= Canned wine =

Wine packaged in a can

Canned wine is wine packaged in a can. Driven by demand for small format, convenient and environmentally sustainable packaging for wine, wine in a can has boomed in Asian markets for over a decade and more recently in the USA, Canada, United Kingdom, Australia and New Zealand.

==Difficulties in canning wine==
Wines & Vines magazine published an article in its December 2004 edition titled "Wine in Cans: improving the process". Author Tina Caputo explained that US wineries first began trying to can wine in 1936, the year after beer was first successfully packaged in cans. However, these canning attempts all failed, primarily as they could not produce a stable wine in a can product.
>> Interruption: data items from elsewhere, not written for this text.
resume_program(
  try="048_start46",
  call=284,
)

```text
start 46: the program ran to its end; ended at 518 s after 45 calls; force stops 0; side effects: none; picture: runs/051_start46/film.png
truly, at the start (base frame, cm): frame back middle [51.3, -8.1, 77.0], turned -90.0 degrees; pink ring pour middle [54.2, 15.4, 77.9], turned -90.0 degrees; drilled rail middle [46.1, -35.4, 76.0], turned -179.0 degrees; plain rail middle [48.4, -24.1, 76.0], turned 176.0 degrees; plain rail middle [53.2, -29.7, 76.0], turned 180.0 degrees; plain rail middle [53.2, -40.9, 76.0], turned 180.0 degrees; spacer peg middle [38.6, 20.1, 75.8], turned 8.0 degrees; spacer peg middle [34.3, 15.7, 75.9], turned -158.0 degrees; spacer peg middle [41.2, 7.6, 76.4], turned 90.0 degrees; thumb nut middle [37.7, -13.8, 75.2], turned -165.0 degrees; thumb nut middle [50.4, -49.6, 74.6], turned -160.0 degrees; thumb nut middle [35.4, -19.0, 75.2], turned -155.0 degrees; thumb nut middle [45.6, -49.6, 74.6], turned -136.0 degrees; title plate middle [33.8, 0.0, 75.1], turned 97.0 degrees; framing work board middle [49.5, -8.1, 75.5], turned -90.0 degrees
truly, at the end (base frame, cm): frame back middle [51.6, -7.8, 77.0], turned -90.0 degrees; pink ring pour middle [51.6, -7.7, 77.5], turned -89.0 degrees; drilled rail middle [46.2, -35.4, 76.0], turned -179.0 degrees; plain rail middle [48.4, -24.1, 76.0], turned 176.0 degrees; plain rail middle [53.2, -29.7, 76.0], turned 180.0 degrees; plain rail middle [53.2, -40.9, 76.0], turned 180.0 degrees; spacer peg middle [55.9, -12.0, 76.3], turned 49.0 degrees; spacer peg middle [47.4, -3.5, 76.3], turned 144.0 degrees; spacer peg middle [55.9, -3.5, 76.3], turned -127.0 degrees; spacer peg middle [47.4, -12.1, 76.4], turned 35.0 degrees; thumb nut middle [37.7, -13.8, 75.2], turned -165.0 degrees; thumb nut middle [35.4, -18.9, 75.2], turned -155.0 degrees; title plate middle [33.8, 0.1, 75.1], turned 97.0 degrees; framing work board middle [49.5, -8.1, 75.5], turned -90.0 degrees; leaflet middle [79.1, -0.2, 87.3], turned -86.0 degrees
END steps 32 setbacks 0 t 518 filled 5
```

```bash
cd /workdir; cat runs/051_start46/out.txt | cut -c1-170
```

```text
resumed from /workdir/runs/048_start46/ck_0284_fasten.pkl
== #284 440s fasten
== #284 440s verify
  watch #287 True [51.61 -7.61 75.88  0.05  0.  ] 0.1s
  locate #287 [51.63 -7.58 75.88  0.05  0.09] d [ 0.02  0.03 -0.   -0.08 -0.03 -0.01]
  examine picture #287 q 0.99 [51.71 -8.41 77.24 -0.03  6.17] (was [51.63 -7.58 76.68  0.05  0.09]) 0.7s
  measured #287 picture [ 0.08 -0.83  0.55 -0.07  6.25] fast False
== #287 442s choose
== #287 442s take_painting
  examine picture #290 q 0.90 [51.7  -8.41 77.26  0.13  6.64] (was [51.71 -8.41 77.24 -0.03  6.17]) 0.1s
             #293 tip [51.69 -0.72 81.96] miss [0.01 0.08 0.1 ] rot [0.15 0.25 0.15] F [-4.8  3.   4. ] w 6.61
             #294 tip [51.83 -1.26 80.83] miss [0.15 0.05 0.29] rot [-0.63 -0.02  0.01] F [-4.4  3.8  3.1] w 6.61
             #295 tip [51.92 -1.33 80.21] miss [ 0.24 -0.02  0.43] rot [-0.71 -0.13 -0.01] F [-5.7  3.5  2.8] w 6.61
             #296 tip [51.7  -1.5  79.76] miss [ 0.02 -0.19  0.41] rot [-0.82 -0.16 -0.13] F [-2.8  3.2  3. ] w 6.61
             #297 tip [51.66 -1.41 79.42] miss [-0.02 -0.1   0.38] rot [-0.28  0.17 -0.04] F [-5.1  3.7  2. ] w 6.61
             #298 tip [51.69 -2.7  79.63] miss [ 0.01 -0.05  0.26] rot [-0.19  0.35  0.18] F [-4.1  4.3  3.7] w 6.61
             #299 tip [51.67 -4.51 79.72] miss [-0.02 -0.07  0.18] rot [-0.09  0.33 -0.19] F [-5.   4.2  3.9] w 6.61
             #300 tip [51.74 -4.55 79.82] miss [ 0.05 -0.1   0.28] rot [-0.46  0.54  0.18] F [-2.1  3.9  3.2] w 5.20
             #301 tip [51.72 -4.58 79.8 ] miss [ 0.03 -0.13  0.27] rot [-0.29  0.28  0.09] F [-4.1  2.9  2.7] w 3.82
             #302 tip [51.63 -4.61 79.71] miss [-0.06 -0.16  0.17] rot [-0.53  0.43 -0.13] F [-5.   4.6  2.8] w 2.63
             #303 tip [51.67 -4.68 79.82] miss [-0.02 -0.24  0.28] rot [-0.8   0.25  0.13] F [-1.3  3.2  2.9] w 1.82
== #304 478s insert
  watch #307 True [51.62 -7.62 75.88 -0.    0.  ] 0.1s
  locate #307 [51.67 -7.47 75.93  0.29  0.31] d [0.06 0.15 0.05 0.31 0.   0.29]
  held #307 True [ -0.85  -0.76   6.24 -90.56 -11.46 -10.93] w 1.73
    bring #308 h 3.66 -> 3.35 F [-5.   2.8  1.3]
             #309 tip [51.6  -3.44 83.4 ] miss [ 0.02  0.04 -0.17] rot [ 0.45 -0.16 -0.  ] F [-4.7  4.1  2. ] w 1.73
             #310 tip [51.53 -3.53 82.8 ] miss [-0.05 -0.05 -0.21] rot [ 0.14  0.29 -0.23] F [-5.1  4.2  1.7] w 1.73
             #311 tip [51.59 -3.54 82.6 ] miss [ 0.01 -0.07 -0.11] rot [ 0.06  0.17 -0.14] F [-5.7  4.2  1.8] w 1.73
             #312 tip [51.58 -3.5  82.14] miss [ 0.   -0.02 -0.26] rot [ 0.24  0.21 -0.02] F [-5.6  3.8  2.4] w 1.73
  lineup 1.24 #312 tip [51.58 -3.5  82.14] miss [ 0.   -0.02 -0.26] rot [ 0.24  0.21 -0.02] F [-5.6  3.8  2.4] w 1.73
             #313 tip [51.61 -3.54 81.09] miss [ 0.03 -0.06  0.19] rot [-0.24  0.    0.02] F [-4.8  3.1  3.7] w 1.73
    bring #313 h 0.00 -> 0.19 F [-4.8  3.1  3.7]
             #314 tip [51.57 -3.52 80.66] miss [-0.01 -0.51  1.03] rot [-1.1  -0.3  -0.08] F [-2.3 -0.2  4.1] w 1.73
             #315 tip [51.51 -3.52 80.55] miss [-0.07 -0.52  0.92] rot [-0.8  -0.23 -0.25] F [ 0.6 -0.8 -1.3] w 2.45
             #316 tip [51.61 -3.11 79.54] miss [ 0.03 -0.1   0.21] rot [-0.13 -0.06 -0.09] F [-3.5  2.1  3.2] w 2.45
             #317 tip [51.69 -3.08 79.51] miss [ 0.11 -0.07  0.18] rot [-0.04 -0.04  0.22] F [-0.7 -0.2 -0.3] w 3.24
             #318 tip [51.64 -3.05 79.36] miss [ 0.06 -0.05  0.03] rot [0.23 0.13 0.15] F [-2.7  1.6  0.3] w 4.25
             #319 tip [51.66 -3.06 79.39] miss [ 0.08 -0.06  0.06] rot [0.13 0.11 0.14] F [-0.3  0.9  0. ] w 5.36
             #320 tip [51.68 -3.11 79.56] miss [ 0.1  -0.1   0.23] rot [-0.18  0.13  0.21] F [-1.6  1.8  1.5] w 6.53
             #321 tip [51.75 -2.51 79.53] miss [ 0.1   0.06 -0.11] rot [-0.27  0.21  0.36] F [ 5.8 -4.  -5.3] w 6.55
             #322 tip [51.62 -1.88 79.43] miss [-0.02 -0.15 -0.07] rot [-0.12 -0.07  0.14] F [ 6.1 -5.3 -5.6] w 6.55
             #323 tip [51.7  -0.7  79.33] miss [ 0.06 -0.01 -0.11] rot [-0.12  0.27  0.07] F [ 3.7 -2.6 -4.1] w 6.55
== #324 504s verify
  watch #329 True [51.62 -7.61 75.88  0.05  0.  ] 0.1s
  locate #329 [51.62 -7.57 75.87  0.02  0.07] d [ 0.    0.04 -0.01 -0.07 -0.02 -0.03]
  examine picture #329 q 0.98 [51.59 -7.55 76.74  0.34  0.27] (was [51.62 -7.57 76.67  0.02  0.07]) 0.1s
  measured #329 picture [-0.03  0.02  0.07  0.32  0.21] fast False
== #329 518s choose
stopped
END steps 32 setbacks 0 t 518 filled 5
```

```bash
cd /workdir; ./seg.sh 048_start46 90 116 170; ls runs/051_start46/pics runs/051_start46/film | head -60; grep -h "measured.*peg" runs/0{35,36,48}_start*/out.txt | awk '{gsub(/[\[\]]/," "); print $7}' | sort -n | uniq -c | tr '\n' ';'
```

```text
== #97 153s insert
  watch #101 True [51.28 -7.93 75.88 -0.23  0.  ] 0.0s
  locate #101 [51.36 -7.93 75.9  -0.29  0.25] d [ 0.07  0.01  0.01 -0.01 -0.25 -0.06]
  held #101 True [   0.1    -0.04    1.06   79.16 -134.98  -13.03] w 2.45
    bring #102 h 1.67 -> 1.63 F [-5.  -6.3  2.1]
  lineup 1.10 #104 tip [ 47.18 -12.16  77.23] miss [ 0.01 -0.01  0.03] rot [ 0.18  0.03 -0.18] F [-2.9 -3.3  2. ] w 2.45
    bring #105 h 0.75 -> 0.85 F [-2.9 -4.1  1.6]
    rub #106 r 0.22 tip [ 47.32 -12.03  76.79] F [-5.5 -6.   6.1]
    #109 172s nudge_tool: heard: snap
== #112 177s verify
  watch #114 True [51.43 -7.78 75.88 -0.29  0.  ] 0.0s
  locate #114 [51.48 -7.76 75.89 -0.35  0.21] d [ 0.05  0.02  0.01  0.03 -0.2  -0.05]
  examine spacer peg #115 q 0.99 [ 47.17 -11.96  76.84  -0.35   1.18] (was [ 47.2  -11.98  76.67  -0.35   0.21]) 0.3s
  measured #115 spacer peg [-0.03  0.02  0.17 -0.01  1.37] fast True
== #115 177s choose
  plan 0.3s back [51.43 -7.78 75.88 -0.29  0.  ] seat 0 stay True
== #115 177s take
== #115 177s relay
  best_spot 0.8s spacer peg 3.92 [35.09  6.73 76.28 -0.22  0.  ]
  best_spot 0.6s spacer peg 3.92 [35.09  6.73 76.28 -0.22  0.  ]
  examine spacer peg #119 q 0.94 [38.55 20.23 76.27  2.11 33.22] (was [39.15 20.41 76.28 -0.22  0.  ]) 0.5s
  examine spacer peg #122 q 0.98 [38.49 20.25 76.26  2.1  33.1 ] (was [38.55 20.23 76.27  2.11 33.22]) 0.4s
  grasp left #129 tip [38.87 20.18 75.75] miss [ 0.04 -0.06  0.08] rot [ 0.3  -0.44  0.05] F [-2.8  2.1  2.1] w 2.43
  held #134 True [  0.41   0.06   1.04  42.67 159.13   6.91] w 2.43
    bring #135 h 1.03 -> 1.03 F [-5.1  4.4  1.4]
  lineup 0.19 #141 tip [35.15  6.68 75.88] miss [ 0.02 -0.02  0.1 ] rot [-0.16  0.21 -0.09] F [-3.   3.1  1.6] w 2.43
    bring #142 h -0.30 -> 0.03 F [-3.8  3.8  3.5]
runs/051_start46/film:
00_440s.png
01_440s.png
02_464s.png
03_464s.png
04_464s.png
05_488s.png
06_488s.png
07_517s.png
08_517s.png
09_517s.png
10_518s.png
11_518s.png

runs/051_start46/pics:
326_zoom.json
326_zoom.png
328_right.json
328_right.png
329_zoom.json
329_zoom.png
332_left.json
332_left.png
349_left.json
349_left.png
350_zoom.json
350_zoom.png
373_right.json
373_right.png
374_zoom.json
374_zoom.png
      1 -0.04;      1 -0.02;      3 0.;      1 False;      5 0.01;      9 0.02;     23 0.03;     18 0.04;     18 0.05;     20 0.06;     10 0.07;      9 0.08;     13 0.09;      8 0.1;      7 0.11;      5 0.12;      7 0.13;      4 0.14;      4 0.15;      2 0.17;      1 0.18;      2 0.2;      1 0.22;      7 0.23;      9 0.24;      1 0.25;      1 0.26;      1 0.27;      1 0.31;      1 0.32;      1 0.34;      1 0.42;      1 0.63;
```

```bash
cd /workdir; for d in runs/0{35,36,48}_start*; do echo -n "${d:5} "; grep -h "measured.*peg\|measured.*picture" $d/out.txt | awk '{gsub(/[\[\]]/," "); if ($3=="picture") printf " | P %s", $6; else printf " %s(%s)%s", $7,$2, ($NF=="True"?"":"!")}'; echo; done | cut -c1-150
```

In the December 1950 issue of the American Journal of Enology and Viticulture, Leo A. Berti wrote "The commercial failure of the 1936-1939 packs of wine can be traced to the same problems that trouble us today - the inherent instability of wine packaged, packaging diseased wine and occluding too much oxygen in the package."

Wineries persisted in attempting to solve these problems, and from the 1950s to the early 1990s many wineries in the USA and Europe, including Stowells of Chelsea in the UK, continued to try and can wine without success, as all these experiments were short lived and the wine collapsed within the can within a very short time (less than a few months). Stability and longevity were the key problems as the aggressive elements within wine itself attacked the can lining and aluminium can, thereby promoting interaction with the lining and aluminium can corrosion which resulted in the can leaking and an unpleasant hydrogen sulfide or a rotten egg smell when the can was opened.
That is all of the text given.